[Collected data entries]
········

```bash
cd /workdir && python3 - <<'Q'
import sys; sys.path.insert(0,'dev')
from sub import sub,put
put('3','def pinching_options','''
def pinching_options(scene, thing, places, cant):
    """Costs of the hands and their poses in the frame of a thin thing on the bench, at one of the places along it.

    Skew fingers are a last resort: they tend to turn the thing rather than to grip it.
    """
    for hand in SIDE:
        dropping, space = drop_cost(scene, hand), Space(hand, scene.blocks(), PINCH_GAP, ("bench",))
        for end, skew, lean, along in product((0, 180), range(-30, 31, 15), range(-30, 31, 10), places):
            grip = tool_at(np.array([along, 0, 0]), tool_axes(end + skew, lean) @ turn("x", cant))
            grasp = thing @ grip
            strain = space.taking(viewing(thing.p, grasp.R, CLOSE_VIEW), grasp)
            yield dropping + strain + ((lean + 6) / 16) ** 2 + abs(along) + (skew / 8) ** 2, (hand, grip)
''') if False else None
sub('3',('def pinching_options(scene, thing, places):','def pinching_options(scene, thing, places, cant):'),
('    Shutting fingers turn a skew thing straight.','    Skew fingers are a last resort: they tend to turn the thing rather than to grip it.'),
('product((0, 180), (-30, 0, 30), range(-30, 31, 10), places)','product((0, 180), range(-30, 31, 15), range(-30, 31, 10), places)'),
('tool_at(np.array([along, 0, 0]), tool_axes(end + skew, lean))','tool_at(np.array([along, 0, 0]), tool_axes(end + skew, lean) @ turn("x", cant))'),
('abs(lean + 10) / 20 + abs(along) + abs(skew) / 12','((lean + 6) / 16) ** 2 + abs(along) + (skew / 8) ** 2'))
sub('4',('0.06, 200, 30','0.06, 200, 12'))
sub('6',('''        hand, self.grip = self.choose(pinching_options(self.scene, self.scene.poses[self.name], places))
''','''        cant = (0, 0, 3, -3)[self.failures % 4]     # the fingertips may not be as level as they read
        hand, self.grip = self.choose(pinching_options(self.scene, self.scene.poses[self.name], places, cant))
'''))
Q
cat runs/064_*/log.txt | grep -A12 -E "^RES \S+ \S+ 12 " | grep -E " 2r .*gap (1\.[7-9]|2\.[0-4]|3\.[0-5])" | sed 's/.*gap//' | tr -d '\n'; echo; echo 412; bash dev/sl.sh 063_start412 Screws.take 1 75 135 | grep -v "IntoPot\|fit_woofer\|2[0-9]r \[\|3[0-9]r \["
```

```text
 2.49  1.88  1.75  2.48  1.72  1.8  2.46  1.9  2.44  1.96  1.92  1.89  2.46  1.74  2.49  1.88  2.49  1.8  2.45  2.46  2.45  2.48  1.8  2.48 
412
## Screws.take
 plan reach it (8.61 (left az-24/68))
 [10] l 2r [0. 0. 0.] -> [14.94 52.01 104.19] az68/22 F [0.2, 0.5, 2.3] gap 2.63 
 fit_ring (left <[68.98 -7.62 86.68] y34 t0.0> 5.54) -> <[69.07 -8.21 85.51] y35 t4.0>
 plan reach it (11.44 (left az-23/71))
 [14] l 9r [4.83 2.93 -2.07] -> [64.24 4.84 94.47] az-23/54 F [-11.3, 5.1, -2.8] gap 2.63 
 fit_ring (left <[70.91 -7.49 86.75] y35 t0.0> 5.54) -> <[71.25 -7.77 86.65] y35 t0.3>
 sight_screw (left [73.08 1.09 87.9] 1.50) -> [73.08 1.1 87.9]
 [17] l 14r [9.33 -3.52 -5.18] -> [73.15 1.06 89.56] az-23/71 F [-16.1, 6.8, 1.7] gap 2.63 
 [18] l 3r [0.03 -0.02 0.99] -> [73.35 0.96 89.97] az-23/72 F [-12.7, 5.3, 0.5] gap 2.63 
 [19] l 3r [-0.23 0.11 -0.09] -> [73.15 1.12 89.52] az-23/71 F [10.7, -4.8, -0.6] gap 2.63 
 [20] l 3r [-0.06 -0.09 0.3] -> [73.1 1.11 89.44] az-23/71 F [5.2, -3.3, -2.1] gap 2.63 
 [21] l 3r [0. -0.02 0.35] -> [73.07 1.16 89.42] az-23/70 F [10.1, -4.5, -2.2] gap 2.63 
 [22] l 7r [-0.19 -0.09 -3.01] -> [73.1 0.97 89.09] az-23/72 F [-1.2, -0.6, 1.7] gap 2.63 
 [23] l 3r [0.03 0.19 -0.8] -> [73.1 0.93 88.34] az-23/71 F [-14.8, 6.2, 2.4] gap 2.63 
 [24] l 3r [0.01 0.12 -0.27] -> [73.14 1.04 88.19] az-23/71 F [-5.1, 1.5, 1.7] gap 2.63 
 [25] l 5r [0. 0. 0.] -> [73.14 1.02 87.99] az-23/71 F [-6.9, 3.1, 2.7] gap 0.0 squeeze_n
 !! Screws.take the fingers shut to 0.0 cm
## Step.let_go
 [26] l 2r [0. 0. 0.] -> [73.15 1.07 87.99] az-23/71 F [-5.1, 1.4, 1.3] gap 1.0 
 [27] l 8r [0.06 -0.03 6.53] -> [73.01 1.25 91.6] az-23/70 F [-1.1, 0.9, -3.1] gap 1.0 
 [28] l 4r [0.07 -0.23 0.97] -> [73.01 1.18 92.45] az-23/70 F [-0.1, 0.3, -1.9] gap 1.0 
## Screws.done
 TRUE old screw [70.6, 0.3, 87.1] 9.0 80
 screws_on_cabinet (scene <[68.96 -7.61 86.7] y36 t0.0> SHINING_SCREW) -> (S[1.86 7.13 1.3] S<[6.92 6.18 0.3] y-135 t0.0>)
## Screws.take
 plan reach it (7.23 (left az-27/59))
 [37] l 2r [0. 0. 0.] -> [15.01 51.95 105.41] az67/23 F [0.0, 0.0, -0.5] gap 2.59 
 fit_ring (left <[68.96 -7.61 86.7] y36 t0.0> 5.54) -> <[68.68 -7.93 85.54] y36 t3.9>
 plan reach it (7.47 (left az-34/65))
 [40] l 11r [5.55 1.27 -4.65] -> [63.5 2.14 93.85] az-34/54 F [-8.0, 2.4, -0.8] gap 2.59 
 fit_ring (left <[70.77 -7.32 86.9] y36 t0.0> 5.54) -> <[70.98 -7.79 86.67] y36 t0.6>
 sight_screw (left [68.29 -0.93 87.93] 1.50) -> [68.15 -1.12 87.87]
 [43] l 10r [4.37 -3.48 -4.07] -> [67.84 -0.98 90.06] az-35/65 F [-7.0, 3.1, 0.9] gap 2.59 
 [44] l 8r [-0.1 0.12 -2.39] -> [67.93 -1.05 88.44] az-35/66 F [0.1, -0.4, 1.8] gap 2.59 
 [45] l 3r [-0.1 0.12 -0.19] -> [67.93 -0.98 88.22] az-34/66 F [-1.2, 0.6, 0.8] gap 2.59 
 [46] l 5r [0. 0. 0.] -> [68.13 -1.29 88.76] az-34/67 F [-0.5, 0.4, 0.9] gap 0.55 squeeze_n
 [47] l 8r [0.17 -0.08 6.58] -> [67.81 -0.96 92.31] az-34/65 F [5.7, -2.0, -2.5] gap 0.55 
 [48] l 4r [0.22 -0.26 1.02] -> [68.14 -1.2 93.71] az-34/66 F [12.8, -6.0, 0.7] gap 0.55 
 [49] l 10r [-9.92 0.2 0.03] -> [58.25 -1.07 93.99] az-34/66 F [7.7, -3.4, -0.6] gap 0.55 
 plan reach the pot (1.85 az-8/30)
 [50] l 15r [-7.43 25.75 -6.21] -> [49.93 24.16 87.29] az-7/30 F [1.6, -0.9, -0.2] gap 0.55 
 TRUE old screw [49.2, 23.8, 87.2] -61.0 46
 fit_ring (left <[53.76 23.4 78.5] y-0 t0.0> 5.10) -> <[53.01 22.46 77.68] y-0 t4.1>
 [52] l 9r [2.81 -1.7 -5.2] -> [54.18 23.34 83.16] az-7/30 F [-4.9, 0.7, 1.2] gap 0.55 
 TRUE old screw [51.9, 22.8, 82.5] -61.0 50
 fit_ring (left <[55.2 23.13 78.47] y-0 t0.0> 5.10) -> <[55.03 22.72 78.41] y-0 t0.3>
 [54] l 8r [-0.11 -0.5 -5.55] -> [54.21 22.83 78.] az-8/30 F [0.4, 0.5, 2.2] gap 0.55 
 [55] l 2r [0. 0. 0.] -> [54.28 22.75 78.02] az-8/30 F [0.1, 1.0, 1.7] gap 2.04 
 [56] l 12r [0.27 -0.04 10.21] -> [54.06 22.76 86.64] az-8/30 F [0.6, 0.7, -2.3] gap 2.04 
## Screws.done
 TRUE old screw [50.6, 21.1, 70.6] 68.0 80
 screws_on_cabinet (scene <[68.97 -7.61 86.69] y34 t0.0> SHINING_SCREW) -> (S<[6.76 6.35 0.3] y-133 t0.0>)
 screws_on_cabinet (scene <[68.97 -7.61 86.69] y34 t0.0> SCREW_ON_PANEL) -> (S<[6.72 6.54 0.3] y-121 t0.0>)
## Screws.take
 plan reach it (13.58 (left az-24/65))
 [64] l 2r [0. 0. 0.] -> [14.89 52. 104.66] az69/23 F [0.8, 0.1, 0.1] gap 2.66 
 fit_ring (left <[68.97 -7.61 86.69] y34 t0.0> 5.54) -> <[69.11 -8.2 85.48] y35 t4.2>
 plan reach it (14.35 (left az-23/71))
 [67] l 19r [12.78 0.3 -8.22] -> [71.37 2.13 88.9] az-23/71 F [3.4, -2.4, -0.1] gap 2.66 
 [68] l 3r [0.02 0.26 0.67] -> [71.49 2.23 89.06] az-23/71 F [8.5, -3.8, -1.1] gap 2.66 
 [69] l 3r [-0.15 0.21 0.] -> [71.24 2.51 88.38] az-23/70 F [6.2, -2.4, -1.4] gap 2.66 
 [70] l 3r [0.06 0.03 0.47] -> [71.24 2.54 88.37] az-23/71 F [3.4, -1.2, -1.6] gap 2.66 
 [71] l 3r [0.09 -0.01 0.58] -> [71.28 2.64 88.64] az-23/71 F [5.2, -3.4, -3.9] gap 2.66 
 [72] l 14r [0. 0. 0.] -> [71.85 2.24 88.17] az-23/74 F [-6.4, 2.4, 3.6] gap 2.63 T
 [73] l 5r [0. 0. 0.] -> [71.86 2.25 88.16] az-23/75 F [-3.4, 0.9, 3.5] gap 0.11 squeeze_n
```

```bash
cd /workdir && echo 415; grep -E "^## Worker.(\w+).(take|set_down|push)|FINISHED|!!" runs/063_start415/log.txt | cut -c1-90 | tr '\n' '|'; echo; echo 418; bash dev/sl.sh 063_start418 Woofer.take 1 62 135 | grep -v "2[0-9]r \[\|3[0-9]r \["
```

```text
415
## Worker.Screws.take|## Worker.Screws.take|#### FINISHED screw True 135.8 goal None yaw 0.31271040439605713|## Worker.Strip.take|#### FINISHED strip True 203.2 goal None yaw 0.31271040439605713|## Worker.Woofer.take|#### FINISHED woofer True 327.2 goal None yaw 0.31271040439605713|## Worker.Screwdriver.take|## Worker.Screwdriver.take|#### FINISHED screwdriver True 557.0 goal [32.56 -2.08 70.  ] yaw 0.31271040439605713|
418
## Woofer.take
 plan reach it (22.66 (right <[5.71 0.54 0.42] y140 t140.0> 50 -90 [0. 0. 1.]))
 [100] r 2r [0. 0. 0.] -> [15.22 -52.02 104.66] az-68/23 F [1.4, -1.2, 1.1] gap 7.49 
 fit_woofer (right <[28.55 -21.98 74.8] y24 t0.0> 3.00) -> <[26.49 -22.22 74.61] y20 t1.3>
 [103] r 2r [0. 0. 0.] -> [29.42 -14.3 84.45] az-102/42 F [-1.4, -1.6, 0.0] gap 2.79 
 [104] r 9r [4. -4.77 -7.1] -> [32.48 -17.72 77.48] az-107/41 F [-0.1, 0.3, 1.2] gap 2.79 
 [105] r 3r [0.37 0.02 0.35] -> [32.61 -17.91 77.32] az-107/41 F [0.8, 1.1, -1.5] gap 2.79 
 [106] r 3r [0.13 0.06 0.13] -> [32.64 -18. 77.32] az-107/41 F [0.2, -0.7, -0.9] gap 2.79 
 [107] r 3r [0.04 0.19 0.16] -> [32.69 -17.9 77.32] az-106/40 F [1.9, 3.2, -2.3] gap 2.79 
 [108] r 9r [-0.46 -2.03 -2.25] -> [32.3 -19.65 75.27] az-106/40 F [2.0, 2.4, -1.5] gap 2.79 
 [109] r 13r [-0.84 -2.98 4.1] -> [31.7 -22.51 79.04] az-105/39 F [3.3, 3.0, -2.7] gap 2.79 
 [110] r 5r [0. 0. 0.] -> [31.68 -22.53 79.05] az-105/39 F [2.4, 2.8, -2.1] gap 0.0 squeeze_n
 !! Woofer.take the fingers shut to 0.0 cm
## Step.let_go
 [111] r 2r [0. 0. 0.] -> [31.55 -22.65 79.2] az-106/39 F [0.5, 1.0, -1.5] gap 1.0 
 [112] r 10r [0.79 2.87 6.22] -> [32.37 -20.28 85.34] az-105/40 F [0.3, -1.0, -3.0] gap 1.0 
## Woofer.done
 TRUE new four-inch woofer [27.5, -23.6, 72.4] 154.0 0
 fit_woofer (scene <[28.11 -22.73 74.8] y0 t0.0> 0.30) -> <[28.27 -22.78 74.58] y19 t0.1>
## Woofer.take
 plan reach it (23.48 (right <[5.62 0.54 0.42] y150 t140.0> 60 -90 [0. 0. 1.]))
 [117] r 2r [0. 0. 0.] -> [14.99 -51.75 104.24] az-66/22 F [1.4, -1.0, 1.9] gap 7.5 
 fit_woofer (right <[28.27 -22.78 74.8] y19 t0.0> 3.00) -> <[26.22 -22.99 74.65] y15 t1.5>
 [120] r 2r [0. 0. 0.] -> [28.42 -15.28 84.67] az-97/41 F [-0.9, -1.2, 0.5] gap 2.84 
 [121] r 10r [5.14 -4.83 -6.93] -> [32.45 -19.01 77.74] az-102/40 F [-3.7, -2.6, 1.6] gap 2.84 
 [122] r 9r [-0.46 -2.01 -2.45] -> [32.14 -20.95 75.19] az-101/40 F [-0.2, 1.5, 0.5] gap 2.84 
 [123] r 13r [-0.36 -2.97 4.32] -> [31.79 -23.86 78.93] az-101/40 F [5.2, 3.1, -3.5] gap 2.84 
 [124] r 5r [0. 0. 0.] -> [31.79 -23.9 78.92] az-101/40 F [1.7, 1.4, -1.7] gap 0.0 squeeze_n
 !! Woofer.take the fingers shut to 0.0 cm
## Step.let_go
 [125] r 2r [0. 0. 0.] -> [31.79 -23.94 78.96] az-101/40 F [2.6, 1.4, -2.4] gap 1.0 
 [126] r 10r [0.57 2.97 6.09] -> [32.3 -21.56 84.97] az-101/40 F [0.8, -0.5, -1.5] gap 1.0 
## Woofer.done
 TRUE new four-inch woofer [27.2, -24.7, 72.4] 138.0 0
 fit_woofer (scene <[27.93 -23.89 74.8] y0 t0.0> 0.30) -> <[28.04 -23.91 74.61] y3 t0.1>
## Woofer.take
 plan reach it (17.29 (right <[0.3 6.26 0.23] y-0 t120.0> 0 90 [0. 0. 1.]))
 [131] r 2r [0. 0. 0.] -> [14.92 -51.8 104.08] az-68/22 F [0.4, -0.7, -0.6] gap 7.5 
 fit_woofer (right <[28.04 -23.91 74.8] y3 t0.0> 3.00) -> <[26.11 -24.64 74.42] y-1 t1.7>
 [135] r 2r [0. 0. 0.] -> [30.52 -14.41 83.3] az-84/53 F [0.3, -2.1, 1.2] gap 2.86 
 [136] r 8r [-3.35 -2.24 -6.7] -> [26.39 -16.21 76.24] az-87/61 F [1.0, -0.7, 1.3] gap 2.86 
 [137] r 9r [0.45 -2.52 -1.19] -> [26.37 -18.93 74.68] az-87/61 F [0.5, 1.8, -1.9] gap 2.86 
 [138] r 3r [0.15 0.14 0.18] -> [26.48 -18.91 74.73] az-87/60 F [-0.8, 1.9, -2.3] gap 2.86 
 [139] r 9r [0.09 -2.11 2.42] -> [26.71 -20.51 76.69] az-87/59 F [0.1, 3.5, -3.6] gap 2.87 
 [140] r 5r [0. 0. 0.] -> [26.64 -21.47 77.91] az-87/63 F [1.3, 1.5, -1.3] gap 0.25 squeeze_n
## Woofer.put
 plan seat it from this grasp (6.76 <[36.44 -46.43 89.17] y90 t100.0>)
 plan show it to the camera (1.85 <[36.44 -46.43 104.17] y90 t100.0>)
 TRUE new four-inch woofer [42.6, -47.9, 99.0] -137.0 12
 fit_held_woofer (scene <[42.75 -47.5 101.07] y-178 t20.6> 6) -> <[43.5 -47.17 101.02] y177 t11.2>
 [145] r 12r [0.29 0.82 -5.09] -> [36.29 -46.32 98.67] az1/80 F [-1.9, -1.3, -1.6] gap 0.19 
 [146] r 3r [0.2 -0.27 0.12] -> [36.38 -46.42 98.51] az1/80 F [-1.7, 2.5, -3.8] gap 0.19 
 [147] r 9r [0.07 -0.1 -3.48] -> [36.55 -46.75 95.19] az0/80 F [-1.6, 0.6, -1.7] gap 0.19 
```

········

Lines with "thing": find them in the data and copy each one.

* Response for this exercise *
def pinching_options(scene, thing, places, cant):
    """Costs of the hands and their poses in the frame of a thin thing on the bench, at one of the places along it.
    Skew fingers are a last resort: they tend to turn the thing rather than to grip it.
            grasp = thing @ grip
            strain = space.taking(viewing(thing.p, grasp.R, CLOSE_VIEW), grasp)
sub('3',('def pinching_options(scene, thing, places):','def pinching_options(scene, thing, places, cant):'),
('    Shutting fingers turn a skew thing straight.','    Skew fingers are a last resort: they tend to turn the thing rather than to grip it.'),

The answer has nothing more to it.